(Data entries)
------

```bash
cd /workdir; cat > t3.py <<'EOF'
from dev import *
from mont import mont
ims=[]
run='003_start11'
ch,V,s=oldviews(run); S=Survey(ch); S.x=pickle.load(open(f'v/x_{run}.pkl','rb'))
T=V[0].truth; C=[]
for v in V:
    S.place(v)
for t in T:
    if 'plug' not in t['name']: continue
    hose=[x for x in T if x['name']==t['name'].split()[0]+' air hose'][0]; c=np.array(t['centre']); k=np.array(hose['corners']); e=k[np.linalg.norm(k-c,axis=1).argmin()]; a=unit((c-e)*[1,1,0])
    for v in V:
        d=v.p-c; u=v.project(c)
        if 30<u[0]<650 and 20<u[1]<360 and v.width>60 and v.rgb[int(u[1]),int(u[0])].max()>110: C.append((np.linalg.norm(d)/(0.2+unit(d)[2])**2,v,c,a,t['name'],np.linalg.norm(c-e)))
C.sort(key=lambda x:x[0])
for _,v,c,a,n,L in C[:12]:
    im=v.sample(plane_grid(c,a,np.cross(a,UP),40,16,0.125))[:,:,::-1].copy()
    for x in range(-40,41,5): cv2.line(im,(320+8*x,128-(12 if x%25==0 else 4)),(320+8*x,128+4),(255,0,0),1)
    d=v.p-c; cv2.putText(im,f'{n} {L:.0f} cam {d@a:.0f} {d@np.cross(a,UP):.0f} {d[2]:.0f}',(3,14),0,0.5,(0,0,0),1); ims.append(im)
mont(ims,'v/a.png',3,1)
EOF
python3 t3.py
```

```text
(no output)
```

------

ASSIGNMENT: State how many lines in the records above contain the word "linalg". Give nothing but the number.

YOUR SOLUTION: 2